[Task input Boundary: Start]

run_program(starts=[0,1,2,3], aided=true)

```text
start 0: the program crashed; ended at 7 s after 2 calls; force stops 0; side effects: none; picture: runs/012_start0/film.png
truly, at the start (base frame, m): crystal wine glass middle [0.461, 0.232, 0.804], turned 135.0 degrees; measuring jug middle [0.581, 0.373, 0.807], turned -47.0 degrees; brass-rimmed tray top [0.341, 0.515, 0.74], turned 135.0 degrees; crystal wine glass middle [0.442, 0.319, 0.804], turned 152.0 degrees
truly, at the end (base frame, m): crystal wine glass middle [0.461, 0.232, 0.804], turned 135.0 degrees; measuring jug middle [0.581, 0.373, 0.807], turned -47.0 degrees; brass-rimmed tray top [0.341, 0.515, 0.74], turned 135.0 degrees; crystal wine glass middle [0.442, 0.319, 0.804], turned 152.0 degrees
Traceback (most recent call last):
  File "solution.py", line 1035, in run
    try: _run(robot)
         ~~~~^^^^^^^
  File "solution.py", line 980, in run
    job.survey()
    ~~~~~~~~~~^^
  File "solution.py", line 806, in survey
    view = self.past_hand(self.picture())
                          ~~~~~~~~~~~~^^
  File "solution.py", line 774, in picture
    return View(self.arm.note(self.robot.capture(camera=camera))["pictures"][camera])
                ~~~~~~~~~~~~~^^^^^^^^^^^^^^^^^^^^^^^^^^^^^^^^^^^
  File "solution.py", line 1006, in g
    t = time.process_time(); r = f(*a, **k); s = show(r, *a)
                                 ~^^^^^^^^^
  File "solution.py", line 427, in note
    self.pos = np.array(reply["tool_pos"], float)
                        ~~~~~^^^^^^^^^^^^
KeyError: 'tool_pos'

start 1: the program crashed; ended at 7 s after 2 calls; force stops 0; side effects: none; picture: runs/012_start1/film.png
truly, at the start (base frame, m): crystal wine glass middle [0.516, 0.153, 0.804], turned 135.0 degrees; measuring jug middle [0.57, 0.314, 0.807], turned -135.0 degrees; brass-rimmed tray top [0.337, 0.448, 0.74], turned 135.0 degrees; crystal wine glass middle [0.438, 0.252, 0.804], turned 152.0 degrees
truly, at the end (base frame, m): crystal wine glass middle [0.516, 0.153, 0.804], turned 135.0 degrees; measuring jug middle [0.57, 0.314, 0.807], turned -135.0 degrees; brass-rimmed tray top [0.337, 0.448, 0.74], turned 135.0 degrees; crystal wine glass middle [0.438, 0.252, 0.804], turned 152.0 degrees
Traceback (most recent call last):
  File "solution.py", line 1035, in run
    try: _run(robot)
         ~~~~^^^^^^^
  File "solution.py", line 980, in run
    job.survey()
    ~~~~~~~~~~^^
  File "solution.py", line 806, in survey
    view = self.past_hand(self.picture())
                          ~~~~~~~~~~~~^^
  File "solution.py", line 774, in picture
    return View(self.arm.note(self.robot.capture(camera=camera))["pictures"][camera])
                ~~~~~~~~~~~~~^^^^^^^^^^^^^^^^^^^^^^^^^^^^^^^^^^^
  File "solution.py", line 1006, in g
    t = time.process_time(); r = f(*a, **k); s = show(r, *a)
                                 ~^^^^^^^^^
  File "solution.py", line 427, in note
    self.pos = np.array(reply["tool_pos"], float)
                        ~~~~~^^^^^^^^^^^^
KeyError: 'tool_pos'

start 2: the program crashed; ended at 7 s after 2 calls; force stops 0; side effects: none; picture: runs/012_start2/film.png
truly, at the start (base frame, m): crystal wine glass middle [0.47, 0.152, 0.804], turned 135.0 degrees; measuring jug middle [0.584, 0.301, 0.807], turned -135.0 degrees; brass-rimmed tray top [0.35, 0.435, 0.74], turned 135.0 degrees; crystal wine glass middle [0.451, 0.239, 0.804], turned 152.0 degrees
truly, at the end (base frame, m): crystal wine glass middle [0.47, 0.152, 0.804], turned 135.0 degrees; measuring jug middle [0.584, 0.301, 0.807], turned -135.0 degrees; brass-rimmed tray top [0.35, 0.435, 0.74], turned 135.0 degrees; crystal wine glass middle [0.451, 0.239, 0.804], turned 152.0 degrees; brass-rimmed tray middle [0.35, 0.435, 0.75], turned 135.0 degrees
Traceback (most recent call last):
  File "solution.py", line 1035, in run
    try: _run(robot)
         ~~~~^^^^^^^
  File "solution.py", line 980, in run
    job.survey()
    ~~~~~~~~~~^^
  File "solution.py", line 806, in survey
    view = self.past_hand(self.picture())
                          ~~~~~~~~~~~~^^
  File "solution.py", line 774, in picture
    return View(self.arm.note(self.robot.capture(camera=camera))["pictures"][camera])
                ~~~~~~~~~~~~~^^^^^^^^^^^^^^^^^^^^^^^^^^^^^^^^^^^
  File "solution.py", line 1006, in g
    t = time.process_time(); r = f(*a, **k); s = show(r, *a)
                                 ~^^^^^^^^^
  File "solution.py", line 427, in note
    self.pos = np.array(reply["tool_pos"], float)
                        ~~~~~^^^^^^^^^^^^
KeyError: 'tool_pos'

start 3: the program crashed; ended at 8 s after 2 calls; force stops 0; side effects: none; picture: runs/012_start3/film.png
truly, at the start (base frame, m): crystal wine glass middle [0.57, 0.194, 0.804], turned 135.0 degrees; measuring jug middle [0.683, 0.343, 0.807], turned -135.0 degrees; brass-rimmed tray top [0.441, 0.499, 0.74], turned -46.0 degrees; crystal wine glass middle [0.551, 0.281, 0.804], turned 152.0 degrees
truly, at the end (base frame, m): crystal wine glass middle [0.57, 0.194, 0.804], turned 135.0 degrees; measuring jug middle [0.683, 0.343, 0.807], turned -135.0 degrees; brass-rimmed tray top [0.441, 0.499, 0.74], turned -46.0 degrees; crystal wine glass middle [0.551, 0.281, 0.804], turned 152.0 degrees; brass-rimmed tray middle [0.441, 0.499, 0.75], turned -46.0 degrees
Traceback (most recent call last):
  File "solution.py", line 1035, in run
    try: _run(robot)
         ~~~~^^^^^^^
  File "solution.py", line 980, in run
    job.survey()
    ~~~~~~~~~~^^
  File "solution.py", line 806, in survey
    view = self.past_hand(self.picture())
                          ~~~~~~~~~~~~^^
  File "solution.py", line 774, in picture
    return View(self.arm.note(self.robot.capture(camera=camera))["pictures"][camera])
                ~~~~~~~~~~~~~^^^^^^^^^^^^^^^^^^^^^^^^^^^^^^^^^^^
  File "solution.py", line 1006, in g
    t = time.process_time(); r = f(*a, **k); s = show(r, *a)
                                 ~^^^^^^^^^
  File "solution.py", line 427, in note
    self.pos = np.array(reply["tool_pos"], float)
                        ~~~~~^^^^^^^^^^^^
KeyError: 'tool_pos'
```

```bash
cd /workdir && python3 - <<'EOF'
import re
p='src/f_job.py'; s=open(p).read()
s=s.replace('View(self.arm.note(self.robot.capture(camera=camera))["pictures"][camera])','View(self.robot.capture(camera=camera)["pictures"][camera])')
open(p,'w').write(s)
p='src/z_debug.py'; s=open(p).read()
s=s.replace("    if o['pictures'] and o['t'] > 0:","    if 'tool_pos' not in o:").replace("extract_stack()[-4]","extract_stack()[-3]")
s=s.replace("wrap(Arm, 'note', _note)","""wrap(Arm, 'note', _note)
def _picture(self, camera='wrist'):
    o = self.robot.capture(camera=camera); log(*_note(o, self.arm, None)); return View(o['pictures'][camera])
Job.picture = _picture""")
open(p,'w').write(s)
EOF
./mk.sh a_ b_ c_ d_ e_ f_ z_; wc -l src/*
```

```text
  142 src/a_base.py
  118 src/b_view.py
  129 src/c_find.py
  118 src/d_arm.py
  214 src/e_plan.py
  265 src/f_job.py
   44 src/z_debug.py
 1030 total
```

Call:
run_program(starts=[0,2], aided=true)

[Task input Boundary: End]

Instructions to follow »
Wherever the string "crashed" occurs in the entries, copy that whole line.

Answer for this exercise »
start 0: the program crashed; ended at 7 s after 2 calls; force stops 0; side effects: none; picture: runs/012_start0/film.png
start 1: the program crashed; ended at 7 s after 2 calls; force stops 0; side effects: none; picture: runs/012_start1/film.png
start 2: the program crashed; ended at 7 s after 2 calls; force stops 0; side effects: none; picture: runs/012_start2/film.png
start 3: the program crashed; ended at 8 s after 2 calls; force stops 0; side effects: none; picture: runs/012_start3/film.png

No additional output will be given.